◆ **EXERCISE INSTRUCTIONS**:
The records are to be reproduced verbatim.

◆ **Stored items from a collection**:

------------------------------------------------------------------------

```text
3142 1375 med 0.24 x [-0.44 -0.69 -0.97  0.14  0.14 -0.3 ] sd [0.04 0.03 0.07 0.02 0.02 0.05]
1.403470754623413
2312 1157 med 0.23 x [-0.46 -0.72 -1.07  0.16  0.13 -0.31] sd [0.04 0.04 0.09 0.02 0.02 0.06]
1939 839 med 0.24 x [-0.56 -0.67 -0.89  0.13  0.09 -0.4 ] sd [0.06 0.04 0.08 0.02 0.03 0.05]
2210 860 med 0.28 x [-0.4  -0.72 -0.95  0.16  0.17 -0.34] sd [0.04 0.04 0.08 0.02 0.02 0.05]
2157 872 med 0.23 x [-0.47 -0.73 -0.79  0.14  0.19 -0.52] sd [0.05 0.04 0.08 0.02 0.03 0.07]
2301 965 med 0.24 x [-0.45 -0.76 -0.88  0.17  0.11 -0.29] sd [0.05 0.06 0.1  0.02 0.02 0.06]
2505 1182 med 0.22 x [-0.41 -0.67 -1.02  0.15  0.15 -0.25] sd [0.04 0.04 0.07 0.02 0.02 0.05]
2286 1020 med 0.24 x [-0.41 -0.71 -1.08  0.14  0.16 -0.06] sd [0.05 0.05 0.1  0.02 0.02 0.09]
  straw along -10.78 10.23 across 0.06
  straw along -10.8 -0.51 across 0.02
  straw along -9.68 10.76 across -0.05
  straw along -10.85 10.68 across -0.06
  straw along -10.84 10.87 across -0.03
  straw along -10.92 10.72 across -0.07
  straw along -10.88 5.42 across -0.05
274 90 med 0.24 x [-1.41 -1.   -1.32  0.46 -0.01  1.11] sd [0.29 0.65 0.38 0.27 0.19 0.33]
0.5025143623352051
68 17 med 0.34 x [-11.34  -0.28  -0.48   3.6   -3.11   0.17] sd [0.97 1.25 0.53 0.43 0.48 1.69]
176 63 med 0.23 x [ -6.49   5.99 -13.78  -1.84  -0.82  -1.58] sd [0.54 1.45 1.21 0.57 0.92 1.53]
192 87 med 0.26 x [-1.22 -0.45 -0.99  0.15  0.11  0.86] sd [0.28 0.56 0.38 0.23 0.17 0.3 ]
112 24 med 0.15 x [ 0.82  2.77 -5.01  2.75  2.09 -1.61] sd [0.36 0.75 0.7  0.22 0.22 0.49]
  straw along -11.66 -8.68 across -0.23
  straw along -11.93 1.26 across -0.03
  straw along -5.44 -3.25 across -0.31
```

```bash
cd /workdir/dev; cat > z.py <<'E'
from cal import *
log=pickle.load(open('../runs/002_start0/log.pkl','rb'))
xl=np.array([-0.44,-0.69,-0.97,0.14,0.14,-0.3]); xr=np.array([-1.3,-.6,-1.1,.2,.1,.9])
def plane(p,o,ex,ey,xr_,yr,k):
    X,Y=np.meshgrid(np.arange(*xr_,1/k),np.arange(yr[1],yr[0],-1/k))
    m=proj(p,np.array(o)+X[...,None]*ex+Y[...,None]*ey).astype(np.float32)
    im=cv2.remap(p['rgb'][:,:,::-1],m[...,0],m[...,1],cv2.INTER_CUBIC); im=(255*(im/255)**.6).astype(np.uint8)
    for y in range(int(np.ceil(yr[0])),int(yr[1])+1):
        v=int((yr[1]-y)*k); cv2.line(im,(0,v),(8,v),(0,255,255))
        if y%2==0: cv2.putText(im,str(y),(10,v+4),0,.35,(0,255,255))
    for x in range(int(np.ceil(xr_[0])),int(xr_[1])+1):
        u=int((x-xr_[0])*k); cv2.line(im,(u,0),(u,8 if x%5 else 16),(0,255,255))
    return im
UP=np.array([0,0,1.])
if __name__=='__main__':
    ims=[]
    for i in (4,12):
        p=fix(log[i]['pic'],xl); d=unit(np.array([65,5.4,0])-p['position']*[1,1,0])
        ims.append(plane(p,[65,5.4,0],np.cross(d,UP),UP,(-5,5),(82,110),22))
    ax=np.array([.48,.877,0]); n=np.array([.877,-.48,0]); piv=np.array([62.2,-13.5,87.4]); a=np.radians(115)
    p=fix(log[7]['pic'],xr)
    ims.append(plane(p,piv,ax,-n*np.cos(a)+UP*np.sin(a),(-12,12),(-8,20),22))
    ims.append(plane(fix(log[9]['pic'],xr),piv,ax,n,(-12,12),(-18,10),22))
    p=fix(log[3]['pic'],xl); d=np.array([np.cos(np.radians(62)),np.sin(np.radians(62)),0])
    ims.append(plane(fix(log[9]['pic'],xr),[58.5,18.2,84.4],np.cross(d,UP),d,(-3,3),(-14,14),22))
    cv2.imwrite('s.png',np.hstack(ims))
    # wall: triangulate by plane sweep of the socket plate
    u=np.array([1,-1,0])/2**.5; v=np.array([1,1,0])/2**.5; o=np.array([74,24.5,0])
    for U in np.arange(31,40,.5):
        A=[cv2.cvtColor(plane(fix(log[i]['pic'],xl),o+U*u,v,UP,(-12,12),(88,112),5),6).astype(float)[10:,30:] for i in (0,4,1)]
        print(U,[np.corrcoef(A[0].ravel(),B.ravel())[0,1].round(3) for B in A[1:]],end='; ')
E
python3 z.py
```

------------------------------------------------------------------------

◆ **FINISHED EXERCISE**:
```text
3142 1375 med 0.24 x [-0.44 -0.69 -0.97  0.14  0.14 -0.3 ] sd [0.04 0.03 0.07 0.02 0.02 0.05]
1.403470754623413
2312 1157 med 0.23 x [-0.46 -0.72 -1.07  0.16  0.13 -0.31] sd [0.04 0.04 0.09 0.02 0.02 0.06]
1939 839 med 0.24 x [-0.56 -0.67 -0.89  0.13  0.09 -0.4 ] sd [0.06 0.04 0.08 0.02 0.03 0.05]
2210 860 med 0.28 x [-0.4  -0.72 -0.95  0.16  0.17 -0.34] sd [0.04 0.04 0.08 0.02 0.02 0.05]
2157 872 med 0.23 x [-0.47 -0.73 -0.79  0.14  0.19 -0.52] sd [0.05 0.04 0.08 0.02 0.03 0.07]
2301 965 med 0.24 x [-0.45 -0.76 -0.88  0.17  0.11 -0.29] sd [0.05 0.06 0.1  0.02 0.02 0.06]
2505 1182 med 0.22 x [-0.41 -0.67 -1.02  0.15  0.15 -0.25] sd [0.04 0.04 0.07 0.02 0.02 0.05]
2286 1020 med 0.24 x [-0.41 -0.71 -1.08  0.14  0.16 -0.06] sd [0.05 0.05 0.1  0.02 0.02 0.09]
  straw along -10.78 10.23 across 0.06
  straw along -10.8 -0.51 across 0.02
  straw along -9.68 10.76 across -0.05
  straw along -10.85 10.68 across -0.06
  straw along -10.84 10.87 across -0.03
  straw along -10.92 10.72 across -0.07
  straw along -10.88 5.42 across -0.05
274 90 med 0.24 x [-1.41 -1.   -1.32  0.46 -0.01  1.11] sd [0.29 0.65 0.38 0.27 0.19 0.33]
0.5025143623352051
68 17 med 0.34 x [-11.34  -0.28  -0.48   3.6   -3.11   0.17] sd [0.97 1.25 0.53 0.43 0.48 1.69]
176 63 med 0.23 x [ -6.49   5.99 -13.78  -1.84  -0.82  -1.58] sd [0.54 1.45 1.21 0.57 0.92 1.53]
192 87 med 0.26 x [-1.22 -0.45 -0.99  0.15  0.11  0.86] sd [0.28 0.56 0.38 0.23 0.17 0.3 ]
112 24 med 0.15 x [ 0.82  2.77 -5.01  2.75  2.09 -1.61] sd [0.36 0.75 0.7  0.22 0.22 0.49]
  straw along -11.66 -8.68 across -0.23
  straw along -11.93 1.26 across -0.03
  straw along -5.44 -3.25 across -0.31
```

```bash
cd /workdir/dev; cat > z.py <<'E'
from cal import *
log=pickle.load(open('../runs/002_start0/log.pkl','rb'))
xl=np.array([-0.44,-0.69,-0.97,0.14,0.14,-0.3]); xr=np.array([-1.3,-.6,-1.1,.2,.1,.9])
def plane(p,o,ex,ey,xr_,yr,k):
    X,Y=np.meshgrid(np.arange(*xr_,1/k),np.arange(yr[1],yr[0],-1/k))
    m=proj(p,np.array(o)+X[...,None]*ex+Y[...,None]*ey).astype(np.float32)
    im=cv2.remap(p['rgb'][:,:,::-1],m[...,0],m[...,1],cv2.INTER_CUBIC); im=(255*(im/255)**.6).astype(np.uint8)
    for y in range(int(np.ceil(yr[0])),int(yr[1])+1):
        v=int((yr[1]-y)*k); cv2.line(im,(0,v),(8,v),(0,255,255))
        if y%2==0: cv2.putText(im,str(y),(10,v+4),0,.35,(0,255,255))
    for x in range(int(np.ceil(xr_[0])),int(xr_[1])+1):
        u=int((x-xr_[0])*k); cv2.line(im,(u,0),(u,8 if x%5 else 16),(0,255,255))
    return im
UP=np.array([0,0,1.])
if __name__=='__main__':
    ims=[]
    for i in (4,12):
        p=fix(log[i]['pic'],xl); d=unit(np.array([65,5.4,0])-p['position']*[1,1,0])
        ims.append(plane(p,[65,5.4,0],np.cross(d,UP),UP,(-5,5),(82,110),22))
    ax=np.array([.48,.877,0]); n=np.array([.877,-.48,0]); piv=np.array([62.2,-13.5,87.4]); a=np.radians(115)
    p=fix(log[7]['pic'],xr)
    ims.append(plane(p,piv,ax,-n*np.cos(a)+UP*np.sin(a),(-12,12),(-8,20),22))
    ims.append(plane(fix(log[9]['pic'],xr),piv,ax,n,(-12,12),(-18,10),22))
    p=fix(log[3]['pic'],xl); d=np.array([np.cos(np.radians(62)),np.sin(np.radians(62)),0])
    ims.append(plane(fix(log[9]['pic'],xr),[58.5,18.2,84.4],np.cross(d,UP),d,(-3,3),(-14,14),22))
    cv2.imwrite('s.png',np.hstack(ims))
    # wall: triangulate by plane sweep of the socket plate
    u=np.array([1,-1,0])/2**.5; v=np.array([1,1,0])/2**.5; o=np.array([74,24.5,0])
    for U in np.arange(31,40,.5):
        A=[cv2.cvtColor(plane(fix(log[i]['pic'],xl),o+U*u,v,UP,(-12,12),(88,112),5),6).astype(float)[10:,30:] for i in (0,4,1)]
        print(U,[np.corrcoef(A[0].ravel(),B.ravel())[0,1].round(3) for B in A[1:]],end='; ')
E
python3 z.py
```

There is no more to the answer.